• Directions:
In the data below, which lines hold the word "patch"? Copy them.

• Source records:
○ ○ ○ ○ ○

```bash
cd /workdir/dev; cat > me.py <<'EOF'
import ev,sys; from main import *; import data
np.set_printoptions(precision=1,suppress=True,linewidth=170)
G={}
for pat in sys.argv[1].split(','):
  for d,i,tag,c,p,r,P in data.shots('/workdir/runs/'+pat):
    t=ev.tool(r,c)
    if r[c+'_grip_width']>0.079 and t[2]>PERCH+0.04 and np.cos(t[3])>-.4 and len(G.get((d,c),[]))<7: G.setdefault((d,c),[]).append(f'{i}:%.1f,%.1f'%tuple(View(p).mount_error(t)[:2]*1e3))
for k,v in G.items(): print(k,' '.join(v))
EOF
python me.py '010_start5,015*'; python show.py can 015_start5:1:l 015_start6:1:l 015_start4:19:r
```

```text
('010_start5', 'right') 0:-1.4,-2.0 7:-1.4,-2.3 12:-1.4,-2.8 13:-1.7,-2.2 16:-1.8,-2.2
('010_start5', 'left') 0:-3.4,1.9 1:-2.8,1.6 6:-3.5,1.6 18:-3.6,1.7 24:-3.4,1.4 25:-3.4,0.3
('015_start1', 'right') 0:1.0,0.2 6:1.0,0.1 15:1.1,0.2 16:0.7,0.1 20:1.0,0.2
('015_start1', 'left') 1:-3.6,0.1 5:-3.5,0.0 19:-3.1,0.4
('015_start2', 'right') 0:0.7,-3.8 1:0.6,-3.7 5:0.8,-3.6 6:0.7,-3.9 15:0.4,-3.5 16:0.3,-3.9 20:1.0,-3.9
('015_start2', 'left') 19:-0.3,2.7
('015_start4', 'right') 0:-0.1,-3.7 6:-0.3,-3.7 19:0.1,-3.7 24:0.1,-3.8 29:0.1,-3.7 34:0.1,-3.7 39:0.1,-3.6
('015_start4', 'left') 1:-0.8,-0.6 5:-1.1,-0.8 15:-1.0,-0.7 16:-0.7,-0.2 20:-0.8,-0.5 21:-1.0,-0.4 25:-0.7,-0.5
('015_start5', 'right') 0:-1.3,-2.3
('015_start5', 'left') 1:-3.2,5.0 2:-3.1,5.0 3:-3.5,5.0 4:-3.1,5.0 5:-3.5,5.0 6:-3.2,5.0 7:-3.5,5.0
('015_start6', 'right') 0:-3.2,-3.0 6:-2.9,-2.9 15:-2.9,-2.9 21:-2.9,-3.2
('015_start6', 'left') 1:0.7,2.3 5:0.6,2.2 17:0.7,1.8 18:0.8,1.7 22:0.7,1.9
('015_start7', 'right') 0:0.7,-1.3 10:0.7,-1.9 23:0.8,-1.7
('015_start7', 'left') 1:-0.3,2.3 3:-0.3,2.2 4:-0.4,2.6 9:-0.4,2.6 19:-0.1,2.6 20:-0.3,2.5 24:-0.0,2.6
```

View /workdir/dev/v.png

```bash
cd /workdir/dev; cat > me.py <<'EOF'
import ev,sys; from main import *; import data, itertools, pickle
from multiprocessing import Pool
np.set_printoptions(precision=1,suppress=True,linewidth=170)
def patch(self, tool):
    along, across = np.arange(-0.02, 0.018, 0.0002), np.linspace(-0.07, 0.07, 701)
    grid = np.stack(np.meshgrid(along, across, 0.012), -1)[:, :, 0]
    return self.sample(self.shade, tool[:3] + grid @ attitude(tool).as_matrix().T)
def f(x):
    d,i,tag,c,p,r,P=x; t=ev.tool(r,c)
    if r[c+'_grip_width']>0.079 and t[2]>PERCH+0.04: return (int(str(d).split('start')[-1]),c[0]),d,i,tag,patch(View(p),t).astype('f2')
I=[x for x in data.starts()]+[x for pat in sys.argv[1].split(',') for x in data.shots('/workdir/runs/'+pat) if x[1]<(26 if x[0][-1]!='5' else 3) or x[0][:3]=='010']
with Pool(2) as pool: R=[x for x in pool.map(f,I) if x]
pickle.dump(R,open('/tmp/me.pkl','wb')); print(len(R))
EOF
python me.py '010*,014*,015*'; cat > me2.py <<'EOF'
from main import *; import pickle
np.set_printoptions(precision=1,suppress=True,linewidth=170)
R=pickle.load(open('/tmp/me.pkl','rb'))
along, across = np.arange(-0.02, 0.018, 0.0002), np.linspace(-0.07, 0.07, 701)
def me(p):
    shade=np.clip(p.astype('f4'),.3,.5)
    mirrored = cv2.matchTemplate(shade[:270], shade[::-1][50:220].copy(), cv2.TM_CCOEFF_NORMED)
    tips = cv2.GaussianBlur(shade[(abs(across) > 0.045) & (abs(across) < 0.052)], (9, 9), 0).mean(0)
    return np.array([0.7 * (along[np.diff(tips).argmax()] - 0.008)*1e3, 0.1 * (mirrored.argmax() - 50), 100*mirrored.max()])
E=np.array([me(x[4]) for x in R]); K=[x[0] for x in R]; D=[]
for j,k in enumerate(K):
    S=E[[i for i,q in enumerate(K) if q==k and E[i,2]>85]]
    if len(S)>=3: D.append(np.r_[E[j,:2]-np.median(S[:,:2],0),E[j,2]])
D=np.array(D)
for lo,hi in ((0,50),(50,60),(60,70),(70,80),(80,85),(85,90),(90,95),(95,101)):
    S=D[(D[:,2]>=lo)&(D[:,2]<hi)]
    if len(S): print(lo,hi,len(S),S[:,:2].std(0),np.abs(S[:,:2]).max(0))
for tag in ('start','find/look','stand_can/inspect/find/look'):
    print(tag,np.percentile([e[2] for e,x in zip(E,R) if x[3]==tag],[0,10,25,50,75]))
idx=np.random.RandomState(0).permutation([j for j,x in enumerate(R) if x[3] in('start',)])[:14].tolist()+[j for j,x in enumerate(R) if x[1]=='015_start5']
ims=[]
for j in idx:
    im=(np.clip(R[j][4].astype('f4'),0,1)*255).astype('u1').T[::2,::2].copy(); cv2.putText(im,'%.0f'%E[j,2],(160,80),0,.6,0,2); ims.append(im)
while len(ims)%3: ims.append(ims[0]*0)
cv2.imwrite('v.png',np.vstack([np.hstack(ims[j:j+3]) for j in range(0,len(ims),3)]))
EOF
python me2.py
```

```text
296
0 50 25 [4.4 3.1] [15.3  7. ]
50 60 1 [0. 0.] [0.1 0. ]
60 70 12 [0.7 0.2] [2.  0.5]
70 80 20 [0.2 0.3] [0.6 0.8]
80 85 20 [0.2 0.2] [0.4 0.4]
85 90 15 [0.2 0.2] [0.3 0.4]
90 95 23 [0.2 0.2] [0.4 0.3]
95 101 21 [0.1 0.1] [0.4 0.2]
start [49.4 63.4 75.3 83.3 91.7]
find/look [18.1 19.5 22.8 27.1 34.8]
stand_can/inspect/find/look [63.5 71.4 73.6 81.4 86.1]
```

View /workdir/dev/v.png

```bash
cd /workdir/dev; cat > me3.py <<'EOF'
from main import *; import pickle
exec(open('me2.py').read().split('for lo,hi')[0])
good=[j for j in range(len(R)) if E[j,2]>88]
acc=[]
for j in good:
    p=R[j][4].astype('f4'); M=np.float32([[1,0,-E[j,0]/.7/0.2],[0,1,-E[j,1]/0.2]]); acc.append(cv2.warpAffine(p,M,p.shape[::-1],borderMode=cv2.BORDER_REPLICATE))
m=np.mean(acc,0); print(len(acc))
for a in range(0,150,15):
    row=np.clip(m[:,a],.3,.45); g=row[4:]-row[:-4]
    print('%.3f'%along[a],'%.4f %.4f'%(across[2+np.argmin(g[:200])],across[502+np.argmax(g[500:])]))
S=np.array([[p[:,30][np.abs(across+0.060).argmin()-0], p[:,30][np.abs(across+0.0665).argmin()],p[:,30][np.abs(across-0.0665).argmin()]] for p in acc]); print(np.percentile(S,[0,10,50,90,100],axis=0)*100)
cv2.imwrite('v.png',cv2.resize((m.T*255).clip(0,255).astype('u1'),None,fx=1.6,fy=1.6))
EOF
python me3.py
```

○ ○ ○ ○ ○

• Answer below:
def patch(self, tool):
    if r[c+'_grip_width']>0.079 and t[2]>PERCH+0.04: return (int(str(d).split('start')[-1]),c[0]),d,i,tag,patch(View(p),t).astype('f2')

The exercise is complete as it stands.